Wapello County Attorney clears two officers involved in June 25 shooting


An August 8 press release from Wapello County Attorney Gary E. Oldenburger says that two City of Ottumwa Police Officers under investigation [by the Iowa Division of Criminal Investigation] following the officer-involved shooting of June 25, 2016 have been cleared.

Oldenburger notes he used eleven resources during his personal investigation of the incident: The written reports of officers Derek Shaw, Noah Aljets, David Lowe, Zach Makita, and Justin Rice; The dash camera videos; The audio recordings of 911 calls and dispatch radio traffic; The written reports of Iowa Division of Criminal Investigation special agents who investigated the incident; The lab reports of the Iowa DCI Criminalistics Laboratory; The audio recordings of the interviews of Officers Shaw, Aljets, Lowe, Makita, and Rice conducted by the Iowa DCI; The reports of the interviews of witnesses conducted by the Iowa DCI; Ottumwa Police Department Use of Force and Firearms policies; Training records of Sgt. Aljets and Officer Shaw; Personal observations of the scene; and Consultations with the DCI case agent.

The statement notes that five officers of the Ottumwa Police Department responded to the scene on June 25: Sergeant Noah Aljets, Officer Derek Shaw, Officer David Lowe, Officer Zach Makita, and Officer Justin Rice.

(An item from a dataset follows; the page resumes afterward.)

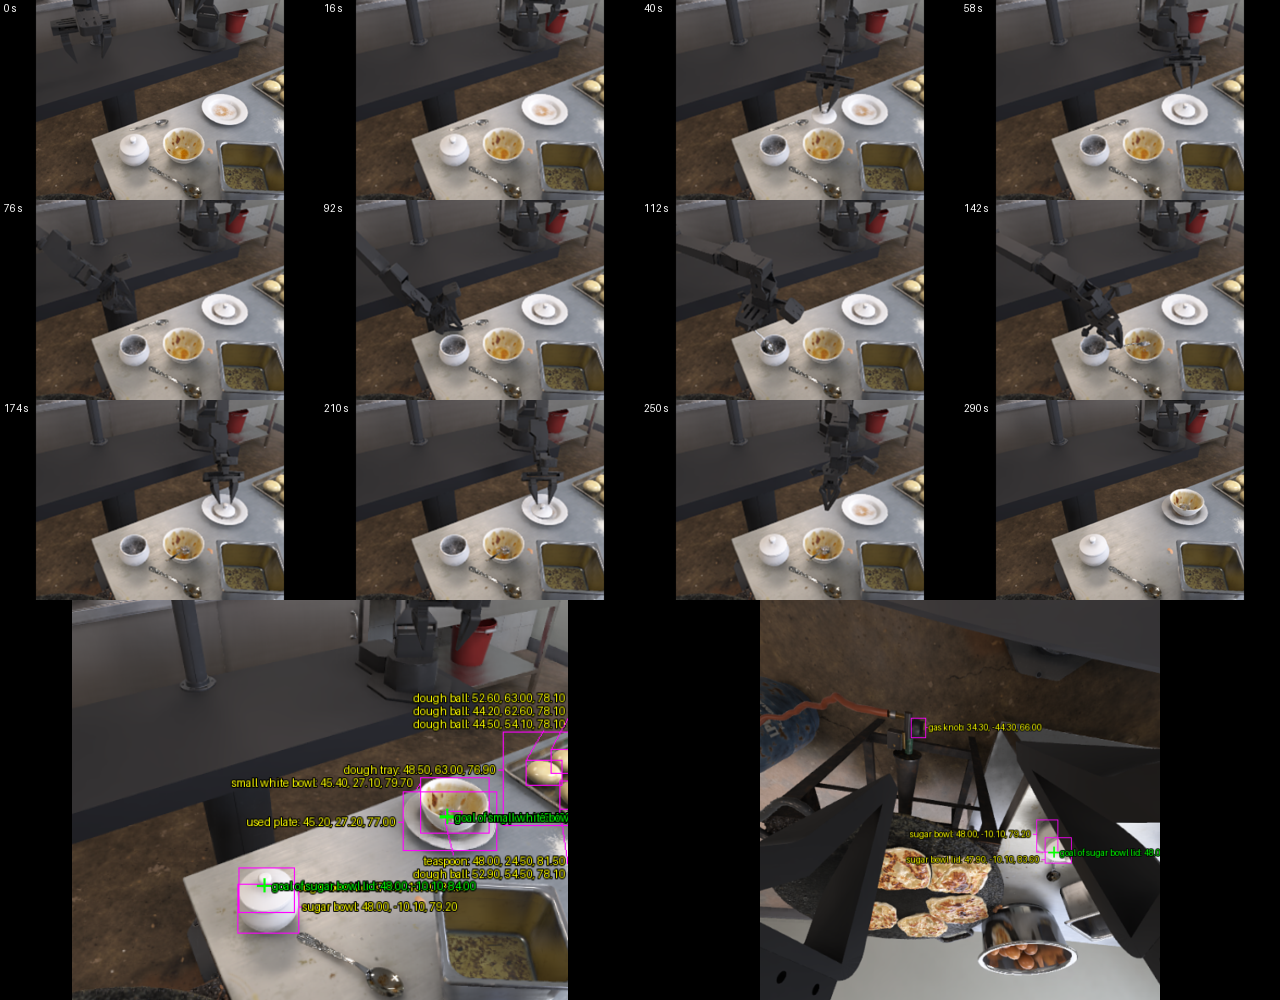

At the time, the officers were only aware that “a house at 416 Waverly Street in Ottumwa was on fire, and that a man was outside of the house shooting at the house”.

In response to the situation, officers took up positions around the structure of the nearby Riverside United Methodist Church.

After receiving more information about the situation from dispatch, officers prepared to assess subject “‘Mike Heady’…[who] was armed with a ‘large gun’ with a ‘large rectangular clip on it’…[and who] had entered the house prior to their arrival”.

The officers were dispersed at different vantage points throughout the incident such that when “Mike Heady Sr. exited the residence carrying an AK-47 style rifle by the pistol grip in his right hand,” only Sergeant Aljets, Officer Rice, and Officer Shaw were aware of it.

Officers Lowe and Makita were assessing two individuals who had exited the rear of the house around the time of Heady’s exit from the front of the house.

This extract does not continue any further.